On some XP Pro installations, when connected to a network (peer-peer in this case), the computer boot time is over 1:40. The system seems to freeze after logging in and the desktop may not appear or will freeze for a minute. As timed with the utility, Bootvis.exe, the problem was with the driver mrxsmb.dll, adding over 67 seconds to the boot time. Turning off and restoring file and printer sharing eliminated 65 seconds from the boot time.

1. Alt-click (or right click) on Network Places > Properties
2. Alt-click on Ethernet Adapter connection > properties
3. Un-check "File and Printer Sharing for Microsoft Networks" > OK
4. reboot
5. If you need file or printer sharing, repeat the above, re-check the box and re-boot again.


also
There was a bug in windows 2000 that would cause the scheduled tasks folder to be searched when ever the user would browse network drives.
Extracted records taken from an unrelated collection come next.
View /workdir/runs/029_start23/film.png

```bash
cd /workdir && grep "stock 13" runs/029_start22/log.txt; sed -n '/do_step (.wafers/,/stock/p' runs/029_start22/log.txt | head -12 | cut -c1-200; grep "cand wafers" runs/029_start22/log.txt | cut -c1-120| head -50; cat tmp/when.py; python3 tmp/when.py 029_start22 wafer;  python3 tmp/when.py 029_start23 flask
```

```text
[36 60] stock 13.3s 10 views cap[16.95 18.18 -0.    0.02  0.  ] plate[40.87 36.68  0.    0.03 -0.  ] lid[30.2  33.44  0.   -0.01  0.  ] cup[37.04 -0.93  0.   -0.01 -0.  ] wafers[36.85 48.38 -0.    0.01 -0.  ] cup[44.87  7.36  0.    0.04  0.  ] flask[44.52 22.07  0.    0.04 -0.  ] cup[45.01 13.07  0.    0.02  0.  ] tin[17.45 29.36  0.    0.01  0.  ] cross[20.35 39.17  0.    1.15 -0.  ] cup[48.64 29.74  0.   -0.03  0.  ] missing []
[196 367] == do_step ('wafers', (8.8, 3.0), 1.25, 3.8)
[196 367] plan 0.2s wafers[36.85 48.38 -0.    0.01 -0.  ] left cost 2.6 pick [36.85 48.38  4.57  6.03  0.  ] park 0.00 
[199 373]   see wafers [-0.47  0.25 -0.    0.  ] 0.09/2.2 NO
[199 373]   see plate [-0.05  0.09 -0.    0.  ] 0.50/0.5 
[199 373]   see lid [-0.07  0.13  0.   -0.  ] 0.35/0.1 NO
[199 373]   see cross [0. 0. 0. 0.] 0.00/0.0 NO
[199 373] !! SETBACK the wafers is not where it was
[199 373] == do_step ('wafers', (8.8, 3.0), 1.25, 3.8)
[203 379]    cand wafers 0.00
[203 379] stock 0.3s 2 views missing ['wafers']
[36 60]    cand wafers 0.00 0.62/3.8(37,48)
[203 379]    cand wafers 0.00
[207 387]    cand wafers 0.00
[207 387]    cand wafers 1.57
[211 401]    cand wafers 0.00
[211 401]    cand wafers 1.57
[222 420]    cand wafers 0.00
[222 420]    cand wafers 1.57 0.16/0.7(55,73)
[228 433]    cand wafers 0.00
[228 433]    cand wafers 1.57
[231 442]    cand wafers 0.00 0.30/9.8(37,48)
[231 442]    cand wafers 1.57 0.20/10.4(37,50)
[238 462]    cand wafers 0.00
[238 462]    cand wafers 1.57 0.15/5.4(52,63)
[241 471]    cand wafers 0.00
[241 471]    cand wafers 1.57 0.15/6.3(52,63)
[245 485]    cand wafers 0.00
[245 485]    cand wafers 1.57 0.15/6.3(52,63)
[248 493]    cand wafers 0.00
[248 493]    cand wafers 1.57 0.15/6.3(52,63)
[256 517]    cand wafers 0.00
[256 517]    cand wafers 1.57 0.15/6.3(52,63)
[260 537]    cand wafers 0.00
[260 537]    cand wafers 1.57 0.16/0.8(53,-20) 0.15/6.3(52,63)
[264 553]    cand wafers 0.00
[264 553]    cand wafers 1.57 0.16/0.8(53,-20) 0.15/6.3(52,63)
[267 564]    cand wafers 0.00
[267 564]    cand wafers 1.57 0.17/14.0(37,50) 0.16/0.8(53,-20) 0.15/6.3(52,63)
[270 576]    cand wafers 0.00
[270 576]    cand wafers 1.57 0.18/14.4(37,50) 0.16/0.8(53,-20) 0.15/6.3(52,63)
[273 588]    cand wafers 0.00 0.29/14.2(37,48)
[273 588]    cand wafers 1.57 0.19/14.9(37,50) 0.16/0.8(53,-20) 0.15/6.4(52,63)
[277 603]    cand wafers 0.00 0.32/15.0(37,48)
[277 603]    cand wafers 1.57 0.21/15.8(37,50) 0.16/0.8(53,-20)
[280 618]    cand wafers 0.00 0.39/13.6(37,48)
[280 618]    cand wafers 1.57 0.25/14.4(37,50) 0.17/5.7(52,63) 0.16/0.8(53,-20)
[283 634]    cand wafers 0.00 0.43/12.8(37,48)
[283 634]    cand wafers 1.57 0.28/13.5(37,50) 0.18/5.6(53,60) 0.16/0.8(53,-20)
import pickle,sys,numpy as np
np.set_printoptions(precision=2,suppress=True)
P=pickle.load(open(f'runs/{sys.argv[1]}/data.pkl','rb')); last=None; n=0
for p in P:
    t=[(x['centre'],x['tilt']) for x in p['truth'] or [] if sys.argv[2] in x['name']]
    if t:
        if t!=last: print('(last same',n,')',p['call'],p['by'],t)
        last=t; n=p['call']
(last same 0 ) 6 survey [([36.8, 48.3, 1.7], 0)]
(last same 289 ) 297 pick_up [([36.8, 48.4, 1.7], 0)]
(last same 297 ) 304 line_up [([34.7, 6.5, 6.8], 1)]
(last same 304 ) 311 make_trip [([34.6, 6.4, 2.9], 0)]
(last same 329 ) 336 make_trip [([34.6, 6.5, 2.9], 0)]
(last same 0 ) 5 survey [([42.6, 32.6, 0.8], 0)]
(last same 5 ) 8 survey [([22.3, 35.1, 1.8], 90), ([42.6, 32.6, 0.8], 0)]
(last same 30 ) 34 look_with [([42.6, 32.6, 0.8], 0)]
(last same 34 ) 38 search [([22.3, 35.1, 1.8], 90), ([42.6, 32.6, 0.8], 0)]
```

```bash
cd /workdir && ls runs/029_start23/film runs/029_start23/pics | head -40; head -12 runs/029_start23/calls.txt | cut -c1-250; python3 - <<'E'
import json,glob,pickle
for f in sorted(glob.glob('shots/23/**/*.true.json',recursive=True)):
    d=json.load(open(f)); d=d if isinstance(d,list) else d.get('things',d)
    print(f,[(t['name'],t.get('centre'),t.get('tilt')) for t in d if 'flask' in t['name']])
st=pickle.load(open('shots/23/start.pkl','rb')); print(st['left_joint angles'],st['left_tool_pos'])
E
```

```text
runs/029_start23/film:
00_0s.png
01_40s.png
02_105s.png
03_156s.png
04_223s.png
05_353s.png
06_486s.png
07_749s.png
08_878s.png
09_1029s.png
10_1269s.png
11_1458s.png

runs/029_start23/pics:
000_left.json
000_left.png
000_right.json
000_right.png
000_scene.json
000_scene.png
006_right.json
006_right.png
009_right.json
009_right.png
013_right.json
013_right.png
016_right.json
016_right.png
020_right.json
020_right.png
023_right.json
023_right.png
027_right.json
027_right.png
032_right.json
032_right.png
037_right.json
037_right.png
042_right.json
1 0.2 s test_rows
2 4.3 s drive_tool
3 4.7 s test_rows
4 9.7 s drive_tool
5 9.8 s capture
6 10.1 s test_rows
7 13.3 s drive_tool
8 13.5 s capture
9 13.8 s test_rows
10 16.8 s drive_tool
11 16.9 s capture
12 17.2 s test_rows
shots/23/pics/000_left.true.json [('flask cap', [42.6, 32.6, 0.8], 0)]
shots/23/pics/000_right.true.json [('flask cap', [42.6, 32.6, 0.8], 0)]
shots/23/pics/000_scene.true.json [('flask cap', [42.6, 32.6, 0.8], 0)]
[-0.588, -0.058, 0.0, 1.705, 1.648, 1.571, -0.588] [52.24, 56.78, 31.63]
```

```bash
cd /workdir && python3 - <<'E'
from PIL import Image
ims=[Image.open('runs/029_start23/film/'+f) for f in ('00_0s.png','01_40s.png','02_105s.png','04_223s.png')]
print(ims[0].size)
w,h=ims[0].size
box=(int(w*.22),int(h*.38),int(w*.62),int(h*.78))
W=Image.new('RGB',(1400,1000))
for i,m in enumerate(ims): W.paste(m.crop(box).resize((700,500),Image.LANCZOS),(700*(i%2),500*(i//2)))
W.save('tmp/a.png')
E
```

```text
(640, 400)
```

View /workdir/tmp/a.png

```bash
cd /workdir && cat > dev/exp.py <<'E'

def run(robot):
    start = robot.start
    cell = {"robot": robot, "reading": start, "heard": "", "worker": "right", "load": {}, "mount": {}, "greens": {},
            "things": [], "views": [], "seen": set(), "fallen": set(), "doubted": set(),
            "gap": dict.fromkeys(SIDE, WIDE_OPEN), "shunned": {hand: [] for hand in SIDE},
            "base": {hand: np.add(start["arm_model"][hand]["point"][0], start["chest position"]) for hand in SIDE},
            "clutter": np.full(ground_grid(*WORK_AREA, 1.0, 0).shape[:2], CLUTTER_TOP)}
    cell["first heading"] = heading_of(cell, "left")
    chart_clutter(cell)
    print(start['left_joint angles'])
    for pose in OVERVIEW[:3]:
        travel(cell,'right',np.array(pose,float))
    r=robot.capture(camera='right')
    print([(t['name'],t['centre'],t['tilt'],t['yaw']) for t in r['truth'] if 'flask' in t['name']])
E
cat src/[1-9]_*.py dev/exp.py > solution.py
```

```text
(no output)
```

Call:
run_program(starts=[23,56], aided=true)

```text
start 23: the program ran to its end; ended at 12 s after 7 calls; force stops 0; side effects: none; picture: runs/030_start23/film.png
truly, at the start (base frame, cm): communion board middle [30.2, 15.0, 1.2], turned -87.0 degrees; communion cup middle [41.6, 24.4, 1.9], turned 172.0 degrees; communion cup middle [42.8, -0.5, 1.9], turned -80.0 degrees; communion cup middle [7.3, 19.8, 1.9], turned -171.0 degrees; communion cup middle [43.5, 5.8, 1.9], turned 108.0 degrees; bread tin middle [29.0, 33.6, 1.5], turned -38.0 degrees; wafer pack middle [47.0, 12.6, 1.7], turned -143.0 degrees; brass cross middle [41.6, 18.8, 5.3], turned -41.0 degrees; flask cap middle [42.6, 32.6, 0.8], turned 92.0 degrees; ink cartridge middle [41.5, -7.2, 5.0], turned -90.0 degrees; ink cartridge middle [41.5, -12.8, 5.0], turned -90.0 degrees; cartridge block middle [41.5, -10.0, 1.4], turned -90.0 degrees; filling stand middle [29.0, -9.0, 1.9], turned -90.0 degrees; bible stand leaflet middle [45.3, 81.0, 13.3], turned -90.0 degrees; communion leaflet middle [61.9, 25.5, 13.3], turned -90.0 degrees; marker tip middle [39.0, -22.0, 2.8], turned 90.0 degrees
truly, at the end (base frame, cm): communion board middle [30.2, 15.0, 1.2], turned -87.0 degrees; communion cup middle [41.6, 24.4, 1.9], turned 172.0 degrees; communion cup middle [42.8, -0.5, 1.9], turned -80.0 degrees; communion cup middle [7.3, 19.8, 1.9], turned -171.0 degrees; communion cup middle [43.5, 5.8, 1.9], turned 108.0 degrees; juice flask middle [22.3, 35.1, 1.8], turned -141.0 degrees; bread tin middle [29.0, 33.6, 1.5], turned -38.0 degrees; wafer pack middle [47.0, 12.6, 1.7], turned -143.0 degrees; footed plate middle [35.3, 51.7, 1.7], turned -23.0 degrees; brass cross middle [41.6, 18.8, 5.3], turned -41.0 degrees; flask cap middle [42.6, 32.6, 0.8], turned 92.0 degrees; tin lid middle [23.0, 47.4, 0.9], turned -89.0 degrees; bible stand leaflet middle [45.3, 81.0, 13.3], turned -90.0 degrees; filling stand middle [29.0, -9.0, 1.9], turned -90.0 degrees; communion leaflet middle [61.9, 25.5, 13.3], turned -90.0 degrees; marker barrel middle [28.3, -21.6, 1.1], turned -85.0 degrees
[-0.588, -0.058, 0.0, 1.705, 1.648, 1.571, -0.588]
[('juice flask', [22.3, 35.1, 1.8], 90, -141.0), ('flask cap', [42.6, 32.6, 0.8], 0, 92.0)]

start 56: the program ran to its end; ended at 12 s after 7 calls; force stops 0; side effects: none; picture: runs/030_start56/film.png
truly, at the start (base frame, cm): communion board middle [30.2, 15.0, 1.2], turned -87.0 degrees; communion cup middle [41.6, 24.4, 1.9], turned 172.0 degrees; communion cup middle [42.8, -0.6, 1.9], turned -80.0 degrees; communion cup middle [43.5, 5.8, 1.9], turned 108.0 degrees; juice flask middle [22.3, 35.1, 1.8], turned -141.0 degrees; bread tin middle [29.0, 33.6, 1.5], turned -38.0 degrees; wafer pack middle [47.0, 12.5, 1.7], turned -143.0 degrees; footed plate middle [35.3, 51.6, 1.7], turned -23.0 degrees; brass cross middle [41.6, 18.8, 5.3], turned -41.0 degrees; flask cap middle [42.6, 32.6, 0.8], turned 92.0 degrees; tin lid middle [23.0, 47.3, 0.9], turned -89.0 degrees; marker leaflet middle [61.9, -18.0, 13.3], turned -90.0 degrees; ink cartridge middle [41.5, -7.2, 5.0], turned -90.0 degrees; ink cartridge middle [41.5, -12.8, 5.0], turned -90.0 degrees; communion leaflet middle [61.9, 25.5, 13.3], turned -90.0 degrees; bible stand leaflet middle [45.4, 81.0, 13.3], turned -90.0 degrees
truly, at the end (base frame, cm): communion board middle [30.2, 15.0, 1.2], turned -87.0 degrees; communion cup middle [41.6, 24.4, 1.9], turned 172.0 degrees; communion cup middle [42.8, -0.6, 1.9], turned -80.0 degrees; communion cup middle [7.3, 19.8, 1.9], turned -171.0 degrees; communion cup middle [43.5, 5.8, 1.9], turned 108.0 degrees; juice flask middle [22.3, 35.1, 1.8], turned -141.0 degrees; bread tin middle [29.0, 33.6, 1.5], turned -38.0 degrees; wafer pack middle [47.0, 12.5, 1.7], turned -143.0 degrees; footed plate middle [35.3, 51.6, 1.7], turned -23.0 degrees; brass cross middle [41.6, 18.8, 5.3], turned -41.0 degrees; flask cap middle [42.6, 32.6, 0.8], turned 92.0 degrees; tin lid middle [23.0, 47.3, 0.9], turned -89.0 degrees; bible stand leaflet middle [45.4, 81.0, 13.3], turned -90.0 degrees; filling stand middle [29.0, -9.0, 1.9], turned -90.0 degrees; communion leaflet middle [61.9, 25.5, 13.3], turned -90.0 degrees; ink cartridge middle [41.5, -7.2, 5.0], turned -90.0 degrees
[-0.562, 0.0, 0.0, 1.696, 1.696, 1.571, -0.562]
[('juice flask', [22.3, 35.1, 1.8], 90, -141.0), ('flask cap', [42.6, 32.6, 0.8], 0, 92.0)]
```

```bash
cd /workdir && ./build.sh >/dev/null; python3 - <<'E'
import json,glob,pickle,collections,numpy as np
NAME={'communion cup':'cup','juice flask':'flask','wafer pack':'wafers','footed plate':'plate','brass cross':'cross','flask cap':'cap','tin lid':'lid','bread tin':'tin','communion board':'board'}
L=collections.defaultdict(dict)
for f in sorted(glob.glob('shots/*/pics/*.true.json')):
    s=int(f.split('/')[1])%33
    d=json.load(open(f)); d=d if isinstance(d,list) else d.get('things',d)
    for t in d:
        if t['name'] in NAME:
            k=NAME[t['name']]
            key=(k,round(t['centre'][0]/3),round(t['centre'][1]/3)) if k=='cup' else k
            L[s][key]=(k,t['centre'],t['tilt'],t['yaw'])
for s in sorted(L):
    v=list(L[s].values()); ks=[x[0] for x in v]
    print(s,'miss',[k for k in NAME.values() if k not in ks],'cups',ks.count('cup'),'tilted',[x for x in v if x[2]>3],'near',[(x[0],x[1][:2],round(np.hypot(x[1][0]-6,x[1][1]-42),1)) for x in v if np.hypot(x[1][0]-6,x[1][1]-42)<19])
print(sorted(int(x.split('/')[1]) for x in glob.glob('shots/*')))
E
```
Microsoft developed a fix for this bug. The fix fixed the problem and it also had nice side affect of speeding up browsing of Microsoft networks. Below are instructions how to apply the fix.

1. Open up regedit.
2. Navigate to HKEY_LOCAL_MACHINE/Software/Microsoft/Windows/Current Version/Explorer/RemoteComputer/NameSpace.
3. Find a key named {D6277990-4C6A-11CF-8D87-00AA0060F5BF}.
4. Right click on it and delete it.
5. Restart


and finnaly
You may experience extremely long delays (up to 5 minutes) when logging into domains using Windows XP Pro. This is caused by the asyncronous loading of networking during the boot up process. This speeds up the login process in a stand-alone workstation by allowing the user to log in with cached logon credentials before the network is fully ready.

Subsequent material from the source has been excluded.